Question 5

According to Bohr's second postulate, the angular momentum of an electron in the $k^{th}$ orbit is quantized: $m v_k r_k = \frac{kh}{2\pi} \implies v_k = \frac{kh}{2\pi m r_k}$

The kinetic energy of the electron is $K_k = \frac{1}{2} m v_k^2$. Substituting $v_k$, we get:

$K_k = \frac{1}{2} m v_k \left( \frac{kh}{2\pi m r_k} \right) = \frac{kh v_k}{4\pi r_k}$

For a transition from $n^{th}$ orbit to the Lyman series ($k=1$), the magnitude of change in kinetic energy is:

$|\Delta K| = |K_n - K_1| = \left| \frac{nh v_n}{4\pi r_n} - \frac{1 \cdot h v_1}{4\pi r_1} \right| = \frac{h}{4\pi} \left| \frac{n v_n}{r_n} - \frac{v_1}{r_1} \right|$

Thus, option (A) is correct. For option (C), the total energy in the $k^{th}$ orbit is $E_k = -K_k = -\frac{e^2}{8\pi\epsilon_0 r_k}$.
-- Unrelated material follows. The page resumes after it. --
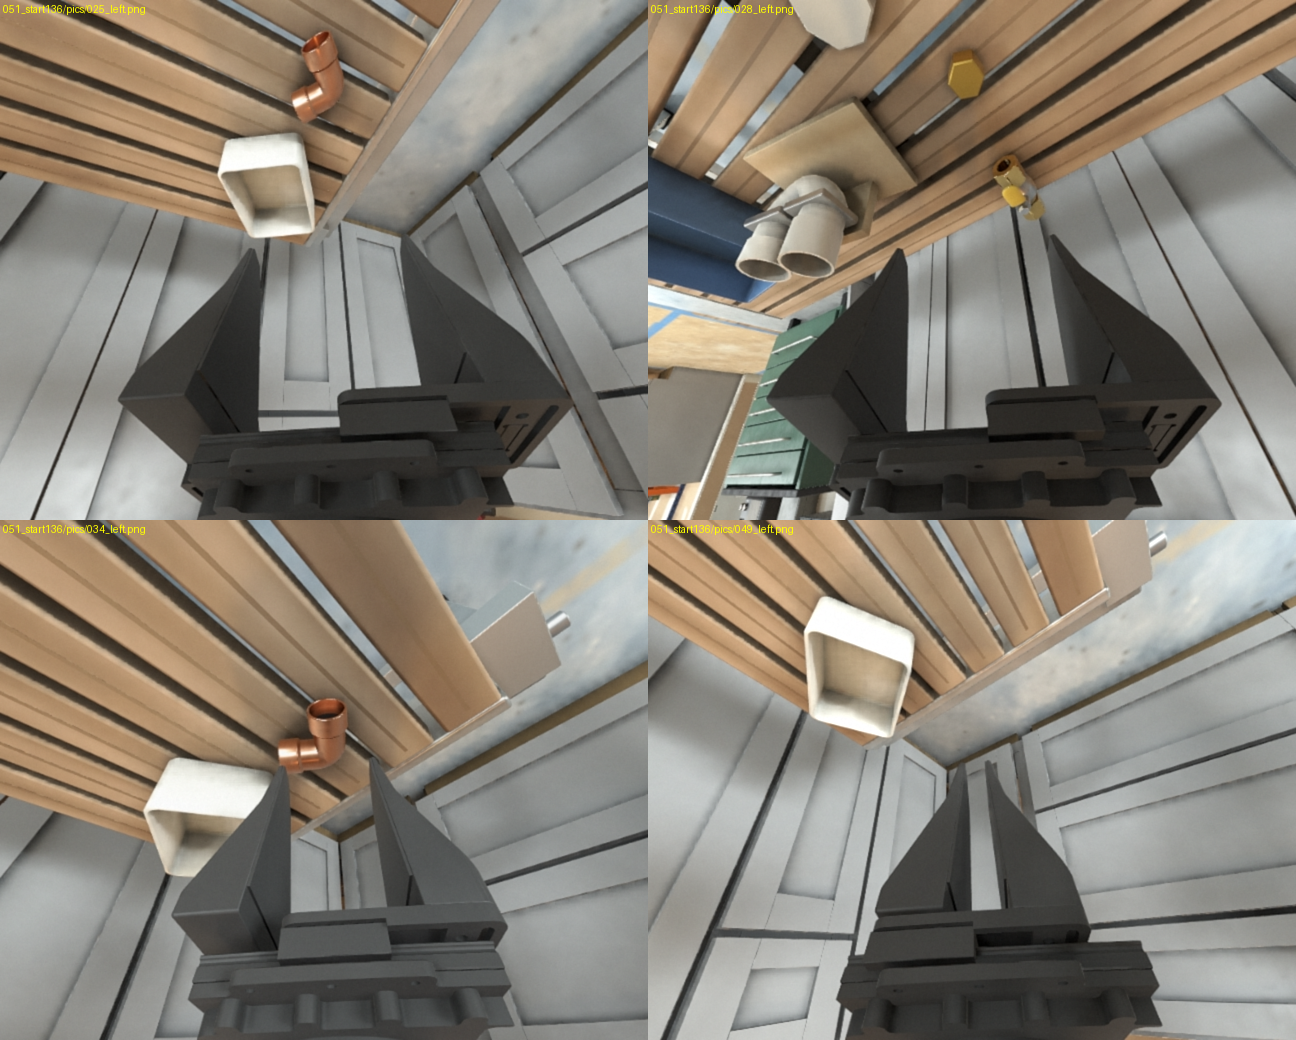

The energy of the emitted photon is $h\nu = |E_n - E_1| = K_1 - K_n = \frac{e^2}{8\pi\epsilon_0} \left( \frac{1}{r_1} - \frac{1}{r_n} \right)$.

Therefore, $\nu = \frac{e^2}{8\pi\epsilon_0 h} \left( \frac{1}{r_1} - \frac{1}{r_n} \right)$.

Thus, option (C) is correct.

Option (D) is incorrect because the coefficient should be $\frac{h}{4\pi}$, same as the change in kinetic energy.

Option (B) is incorrect because the de Broglie wavelength $\lambda = \frac{h}{mv} = \frac{h}{\sqrt{2mK}}$ is not linearly proportional to $1/K$.